Rabbi Druckman
Rabbi DruckmanScreenshot

The Chief Rabbinate “has no right to use its power to extend community rabbis' contracts for purposes other than extending those contracts,” said Rabbi Haim Druckman, a long time advocate for easing the conversion process and a senior Religious Zionist rabbinical leader. “The only thing they need to decide in the case of Rabbi Riskin is whether or not he is capable of doing his job, despite the fact that he has passed the general retirement age of 75.”

Rabbi Druckman made the comments to Arutz Sheva in wake of the possibility that the Rabbinate would not renew Rabbi Riskin's contract. The Rabbinate has been under heavy pressure not to renew the contract, apparently due to Rabbi Riskin's stance on conversion, and his apparent plan to establish a court for conversion together with other local community rabbis. Speaking to Arutz Sheva earlier, Rabbi Riskin said that solving the conversion issue was a key matter for Israeli society. “There are half a million Jews here, who were borne of Jewish mothers,” he said. “We could easily set up courts to convert them properly. Those courts could and should be more accepting, but they would operate properly under Jewish law.”

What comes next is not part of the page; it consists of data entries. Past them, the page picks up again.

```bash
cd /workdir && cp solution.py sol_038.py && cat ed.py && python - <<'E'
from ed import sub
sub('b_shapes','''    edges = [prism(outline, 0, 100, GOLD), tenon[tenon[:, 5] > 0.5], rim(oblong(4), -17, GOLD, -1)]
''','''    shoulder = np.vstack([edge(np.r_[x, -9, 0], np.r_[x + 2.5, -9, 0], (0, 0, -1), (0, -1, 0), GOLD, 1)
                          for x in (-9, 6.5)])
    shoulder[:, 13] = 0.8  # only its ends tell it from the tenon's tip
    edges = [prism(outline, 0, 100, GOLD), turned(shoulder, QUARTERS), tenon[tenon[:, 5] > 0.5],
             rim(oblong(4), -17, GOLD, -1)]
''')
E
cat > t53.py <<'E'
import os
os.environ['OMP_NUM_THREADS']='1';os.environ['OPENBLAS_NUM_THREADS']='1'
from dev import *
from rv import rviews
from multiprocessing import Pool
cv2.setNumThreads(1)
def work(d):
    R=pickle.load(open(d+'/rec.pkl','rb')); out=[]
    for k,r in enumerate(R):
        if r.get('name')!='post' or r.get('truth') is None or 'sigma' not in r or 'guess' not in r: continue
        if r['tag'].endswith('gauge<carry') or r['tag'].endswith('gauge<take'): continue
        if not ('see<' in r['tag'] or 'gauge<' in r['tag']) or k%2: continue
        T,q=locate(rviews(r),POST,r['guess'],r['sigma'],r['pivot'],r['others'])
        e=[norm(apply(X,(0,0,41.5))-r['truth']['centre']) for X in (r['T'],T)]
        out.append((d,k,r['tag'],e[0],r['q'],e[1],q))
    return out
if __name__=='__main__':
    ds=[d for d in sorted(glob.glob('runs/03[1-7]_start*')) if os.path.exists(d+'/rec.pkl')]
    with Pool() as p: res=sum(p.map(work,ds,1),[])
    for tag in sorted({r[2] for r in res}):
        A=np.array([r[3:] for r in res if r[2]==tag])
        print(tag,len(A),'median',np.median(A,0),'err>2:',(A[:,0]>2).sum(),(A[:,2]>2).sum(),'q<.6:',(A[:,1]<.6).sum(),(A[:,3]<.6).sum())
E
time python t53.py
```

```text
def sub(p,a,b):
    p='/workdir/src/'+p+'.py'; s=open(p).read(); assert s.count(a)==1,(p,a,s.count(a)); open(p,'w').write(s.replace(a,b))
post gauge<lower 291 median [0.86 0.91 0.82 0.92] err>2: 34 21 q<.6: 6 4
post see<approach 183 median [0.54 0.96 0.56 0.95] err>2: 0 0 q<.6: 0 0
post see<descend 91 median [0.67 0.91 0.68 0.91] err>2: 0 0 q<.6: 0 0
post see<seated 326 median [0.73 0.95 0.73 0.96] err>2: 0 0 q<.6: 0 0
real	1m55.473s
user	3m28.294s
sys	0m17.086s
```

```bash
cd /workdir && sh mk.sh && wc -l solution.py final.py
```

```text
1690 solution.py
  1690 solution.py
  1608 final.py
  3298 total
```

Speaking Wednesday, a Rabbinate source said that heavy pressure had been placed on the organization not to renew the contract. Declining to name the source of the tension, the source said that “the harsh and bullying language being used on this matter against the Rabbinate, the Chief Rabbis, and rabbis in communities, are a very serious matter. This is not the way of our Torah,” the source said. Regarding the renewal of Rabbi Riskin's position, the source said that the Rabbinate intends to follow procedure. “We are not a 'rubber stamp' and we do not automatically extend the term of a local rabbi,” the source said.

Rabbi Druckman said he hoped the Rabbinate would act properly on the matter, “otherwise they will damage they will hurt the way people see them. They do not have to agree with Rabbi Riskin on everything, but to prevent him from maintaining his post because of an ostensibly procedural matter regarding age is ridiculous and unacceptable.”